Yeah, that was good... not as good as last but good. (BTW there's this really hott girl sitting across me in the computer lab at school) Anyway, This wasn't one of my strongest issues...
oh well, time to stop complaining. What the hell happened!?! Are we all dead?!? I didn't even get to say goodbye....

Is this your last issue Moony?
 
TheManWithoutFear said:
Yeah, that was good... not as good as last but good. (BTW there's this really hott girl sitting across me in the computer lab at school) Anyway, This wasn't one of my strongest issues...
oh well, time to stop complaining. What the hell happened!?! Are we all dead?!? I didn't even get to say goodbye....

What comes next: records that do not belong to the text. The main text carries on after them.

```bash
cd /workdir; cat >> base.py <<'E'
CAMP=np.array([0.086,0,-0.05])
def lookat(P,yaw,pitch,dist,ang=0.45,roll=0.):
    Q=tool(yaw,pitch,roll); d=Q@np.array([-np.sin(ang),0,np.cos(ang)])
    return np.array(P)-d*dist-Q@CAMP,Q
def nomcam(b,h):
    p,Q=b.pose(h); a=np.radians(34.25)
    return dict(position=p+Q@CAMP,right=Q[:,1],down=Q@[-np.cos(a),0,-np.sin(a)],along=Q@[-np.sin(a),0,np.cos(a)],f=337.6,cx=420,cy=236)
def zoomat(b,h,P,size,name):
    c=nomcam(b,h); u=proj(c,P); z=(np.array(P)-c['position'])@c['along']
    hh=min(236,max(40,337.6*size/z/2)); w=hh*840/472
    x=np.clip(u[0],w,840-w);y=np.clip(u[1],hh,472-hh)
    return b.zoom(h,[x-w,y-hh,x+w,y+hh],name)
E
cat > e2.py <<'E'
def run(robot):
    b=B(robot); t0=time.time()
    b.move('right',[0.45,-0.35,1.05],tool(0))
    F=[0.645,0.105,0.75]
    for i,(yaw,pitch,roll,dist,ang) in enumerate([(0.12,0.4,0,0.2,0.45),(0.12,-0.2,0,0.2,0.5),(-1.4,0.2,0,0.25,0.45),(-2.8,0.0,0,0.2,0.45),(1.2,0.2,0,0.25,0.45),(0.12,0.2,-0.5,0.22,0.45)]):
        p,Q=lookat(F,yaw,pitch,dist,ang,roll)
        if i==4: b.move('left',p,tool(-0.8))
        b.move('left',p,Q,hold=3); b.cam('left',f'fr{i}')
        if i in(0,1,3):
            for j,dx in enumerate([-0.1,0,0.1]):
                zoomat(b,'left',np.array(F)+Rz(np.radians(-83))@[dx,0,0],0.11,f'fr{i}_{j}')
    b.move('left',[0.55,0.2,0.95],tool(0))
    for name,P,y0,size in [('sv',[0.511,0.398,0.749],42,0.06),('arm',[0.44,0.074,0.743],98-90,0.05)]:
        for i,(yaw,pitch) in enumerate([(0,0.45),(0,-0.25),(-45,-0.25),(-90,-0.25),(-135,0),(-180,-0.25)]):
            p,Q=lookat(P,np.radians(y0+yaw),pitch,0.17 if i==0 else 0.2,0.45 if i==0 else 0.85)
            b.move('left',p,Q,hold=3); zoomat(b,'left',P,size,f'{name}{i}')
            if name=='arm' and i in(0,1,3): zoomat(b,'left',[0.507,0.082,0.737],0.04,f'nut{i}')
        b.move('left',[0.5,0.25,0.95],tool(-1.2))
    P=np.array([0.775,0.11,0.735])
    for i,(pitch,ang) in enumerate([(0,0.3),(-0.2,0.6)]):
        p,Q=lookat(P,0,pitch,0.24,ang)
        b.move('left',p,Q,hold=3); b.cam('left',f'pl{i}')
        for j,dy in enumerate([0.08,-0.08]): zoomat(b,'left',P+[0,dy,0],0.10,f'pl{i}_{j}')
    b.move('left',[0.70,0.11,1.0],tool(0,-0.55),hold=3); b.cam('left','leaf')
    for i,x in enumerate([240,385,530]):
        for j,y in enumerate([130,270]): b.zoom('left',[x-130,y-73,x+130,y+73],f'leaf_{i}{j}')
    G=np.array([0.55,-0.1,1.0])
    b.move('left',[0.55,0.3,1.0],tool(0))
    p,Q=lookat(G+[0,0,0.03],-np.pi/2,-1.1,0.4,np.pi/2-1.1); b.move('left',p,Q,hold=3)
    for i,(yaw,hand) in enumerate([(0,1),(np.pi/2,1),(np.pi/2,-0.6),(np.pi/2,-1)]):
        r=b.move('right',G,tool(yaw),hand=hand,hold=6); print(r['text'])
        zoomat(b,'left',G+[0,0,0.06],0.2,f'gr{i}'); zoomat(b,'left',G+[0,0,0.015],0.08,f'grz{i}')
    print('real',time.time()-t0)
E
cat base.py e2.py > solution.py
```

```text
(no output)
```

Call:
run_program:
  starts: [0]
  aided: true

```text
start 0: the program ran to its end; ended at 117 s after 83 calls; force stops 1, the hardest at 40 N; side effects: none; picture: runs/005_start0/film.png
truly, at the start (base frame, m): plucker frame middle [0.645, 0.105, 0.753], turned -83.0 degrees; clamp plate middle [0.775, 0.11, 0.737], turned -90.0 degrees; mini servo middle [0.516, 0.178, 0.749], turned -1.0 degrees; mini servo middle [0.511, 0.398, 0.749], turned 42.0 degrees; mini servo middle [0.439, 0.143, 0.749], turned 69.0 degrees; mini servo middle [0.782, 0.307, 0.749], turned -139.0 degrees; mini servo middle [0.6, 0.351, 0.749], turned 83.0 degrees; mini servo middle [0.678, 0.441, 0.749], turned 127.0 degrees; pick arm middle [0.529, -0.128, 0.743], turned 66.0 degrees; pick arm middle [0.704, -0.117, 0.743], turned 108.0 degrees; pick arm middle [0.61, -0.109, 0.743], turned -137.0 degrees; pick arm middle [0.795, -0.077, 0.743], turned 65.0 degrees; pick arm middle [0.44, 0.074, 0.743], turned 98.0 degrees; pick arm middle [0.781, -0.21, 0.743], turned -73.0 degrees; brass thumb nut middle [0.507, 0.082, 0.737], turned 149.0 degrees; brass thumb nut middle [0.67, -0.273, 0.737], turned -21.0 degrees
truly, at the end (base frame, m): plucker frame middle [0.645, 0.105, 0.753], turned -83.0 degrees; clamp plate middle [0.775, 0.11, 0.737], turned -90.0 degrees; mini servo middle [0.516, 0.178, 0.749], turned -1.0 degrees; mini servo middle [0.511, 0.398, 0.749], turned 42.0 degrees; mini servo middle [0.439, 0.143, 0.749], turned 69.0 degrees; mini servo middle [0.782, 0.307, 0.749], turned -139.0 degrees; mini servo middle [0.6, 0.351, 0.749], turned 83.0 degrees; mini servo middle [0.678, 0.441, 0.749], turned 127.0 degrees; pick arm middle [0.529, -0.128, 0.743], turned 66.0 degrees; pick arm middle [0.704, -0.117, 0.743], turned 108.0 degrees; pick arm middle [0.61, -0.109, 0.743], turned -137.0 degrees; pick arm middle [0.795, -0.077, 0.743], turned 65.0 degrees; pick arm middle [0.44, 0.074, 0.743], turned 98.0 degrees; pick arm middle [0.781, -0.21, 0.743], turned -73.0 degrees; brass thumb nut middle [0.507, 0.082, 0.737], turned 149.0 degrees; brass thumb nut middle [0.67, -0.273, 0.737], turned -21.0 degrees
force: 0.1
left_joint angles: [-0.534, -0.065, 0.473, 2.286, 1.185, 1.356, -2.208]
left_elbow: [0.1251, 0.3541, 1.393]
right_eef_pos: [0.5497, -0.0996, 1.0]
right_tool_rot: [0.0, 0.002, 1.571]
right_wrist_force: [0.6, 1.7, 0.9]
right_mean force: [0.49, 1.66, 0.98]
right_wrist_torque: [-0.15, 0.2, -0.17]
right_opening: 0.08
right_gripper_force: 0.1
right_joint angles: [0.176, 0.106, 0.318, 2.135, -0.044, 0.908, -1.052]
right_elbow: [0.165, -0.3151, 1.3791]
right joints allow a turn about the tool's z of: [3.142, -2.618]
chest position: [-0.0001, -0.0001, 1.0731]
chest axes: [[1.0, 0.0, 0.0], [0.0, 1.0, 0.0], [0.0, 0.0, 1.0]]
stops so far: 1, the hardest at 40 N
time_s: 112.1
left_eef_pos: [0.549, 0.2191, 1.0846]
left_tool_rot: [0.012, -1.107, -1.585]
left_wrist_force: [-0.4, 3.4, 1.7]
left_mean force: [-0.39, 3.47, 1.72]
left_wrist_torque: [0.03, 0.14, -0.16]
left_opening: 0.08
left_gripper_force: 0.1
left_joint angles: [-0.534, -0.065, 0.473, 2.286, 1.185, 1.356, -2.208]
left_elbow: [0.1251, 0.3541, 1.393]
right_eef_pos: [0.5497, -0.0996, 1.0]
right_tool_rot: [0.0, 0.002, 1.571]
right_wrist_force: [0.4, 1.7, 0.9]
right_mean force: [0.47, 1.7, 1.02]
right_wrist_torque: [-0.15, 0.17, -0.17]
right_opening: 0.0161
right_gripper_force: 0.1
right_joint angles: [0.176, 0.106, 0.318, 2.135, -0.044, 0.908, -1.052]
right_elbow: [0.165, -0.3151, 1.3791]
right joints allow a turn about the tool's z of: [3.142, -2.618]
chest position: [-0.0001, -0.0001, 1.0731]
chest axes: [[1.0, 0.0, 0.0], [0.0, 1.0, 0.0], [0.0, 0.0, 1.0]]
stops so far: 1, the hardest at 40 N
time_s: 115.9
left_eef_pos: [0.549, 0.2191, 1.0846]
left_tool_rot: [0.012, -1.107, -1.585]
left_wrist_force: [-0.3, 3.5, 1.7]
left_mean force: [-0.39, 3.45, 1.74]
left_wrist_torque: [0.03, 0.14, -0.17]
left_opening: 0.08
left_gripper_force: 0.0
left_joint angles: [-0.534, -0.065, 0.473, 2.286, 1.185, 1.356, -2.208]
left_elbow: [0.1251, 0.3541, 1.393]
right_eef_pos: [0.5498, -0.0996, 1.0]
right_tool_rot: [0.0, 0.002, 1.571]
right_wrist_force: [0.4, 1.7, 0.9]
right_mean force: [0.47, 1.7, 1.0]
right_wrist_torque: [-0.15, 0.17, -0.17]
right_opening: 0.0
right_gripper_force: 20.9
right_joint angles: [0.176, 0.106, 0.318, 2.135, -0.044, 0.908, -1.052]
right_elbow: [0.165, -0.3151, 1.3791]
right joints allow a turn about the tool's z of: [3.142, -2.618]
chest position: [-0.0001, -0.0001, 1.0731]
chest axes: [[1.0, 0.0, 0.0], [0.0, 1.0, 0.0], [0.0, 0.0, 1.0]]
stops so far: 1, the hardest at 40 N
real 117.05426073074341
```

Is this your last issue Moony?
I'm doing one more issue.
 
ULTIMATE CENTRAL THE FANFIC VOLUME 4 #31
BASS LAK TUS PART 5-"THE END OF THE WORLD"
WRITTEN BY MOONMASTER.
"I'M ****ING SICK OF SPENDING AN HOUR MAKING A COVER SIMPLY TO HAVE DOC COMIC SAY HIS RETARDED, TIRED 'ZE GOGGLES DO NOTHING' CATCHPHRASE, GOD I HATE HIM SO ****ING MUCH, SO YA KNOW WHAT? I'M NOT EVEN GOING TO MAKE A STUPID ****ING COVER" VARIANT COVER BY MOONMASTER.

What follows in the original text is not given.